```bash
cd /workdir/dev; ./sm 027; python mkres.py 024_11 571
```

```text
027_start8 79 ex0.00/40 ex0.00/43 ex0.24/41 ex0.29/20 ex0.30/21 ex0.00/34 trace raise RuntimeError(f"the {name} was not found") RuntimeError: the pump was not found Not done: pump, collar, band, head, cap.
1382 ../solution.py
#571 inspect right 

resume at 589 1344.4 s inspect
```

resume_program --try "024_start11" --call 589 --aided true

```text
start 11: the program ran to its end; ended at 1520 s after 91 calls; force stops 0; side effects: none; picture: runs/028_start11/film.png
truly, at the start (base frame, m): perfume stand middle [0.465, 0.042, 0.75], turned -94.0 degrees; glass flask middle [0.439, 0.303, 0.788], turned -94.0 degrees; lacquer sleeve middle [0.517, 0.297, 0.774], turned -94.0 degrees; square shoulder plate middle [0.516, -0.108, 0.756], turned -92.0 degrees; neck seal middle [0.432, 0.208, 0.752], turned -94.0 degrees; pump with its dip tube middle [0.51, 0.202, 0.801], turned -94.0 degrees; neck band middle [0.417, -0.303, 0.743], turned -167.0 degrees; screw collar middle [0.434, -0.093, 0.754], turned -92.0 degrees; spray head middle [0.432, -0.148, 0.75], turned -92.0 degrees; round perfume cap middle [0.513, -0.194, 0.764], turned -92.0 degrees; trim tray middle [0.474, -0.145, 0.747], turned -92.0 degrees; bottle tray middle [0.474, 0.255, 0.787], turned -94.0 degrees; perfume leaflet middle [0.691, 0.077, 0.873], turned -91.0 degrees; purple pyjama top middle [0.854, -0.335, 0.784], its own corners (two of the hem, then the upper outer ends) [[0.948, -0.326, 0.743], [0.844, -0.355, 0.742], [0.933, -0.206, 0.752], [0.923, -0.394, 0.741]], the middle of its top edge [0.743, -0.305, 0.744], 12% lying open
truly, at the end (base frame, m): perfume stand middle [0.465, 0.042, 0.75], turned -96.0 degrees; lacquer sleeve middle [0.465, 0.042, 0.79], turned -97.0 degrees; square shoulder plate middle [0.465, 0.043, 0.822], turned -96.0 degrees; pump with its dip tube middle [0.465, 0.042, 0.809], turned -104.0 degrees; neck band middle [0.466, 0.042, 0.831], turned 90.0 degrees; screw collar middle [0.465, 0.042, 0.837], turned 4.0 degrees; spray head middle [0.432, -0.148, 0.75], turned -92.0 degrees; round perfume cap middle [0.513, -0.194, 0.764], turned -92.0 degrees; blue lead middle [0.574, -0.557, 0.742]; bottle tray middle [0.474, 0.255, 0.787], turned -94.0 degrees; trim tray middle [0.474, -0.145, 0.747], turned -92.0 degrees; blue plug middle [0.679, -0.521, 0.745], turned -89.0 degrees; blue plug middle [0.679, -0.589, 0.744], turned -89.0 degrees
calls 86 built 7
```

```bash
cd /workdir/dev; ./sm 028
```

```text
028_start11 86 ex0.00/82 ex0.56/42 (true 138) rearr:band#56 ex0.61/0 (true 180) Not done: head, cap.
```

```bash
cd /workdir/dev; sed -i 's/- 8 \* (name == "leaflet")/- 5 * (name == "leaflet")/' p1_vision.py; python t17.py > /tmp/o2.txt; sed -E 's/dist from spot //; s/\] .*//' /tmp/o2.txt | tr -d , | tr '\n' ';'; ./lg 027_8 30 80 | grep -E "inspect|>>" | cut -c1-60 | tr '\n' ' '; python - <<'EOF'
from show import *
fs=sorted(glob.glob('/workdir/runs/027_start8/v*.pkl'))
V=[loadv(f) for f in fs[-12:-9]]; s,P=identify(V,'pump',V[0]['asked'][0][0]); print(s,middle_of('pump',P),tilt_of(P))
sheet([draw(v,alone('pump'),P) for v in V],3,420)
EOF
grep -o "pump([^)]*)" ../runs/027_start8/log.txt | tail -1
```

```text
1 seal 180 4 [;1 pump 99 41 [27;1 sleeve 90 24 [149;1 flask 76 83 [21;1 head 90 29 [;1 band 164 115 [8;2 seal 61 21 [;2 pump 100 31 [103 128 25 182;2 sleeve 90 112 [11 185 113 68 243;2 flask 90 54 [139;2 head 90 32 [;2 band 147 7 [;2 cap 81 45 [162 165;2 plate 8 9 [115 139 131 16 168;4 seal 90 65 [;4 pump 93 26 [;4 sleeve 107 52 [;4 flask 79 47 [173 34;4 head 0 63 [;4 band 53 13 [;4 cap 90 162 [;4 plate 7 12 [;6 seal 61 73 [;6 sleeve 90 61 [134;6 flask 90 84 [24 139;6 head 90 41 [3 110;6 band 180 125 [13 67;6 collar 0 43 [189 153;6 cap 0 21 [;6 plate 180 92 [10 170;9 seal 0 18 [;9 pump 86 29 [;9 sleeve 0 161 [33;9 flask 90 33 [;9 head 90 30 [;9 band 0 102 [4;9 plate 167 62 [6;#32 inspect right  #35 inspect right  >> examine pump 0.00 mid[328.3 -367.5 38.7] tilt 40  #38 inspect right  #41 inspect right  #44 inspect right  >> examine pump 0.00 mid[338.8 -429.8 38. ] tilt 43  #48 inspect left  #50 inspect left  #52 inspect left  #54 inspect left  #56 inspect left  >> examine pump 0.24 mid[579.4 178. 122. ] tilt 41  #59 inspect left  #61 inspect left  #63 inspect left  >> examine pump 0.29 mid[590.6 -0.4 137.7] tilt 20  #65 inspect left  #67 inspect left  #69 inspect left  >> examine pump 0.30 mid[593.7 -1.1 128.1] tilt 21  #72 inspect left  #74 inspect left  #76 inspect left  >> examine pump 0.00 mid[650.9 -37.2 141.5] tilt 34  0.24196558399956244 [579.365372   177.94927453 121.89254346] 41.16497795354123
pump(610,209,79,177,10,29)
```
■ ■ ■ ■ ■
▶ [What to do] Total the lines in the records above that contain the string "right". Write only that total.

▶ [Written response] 2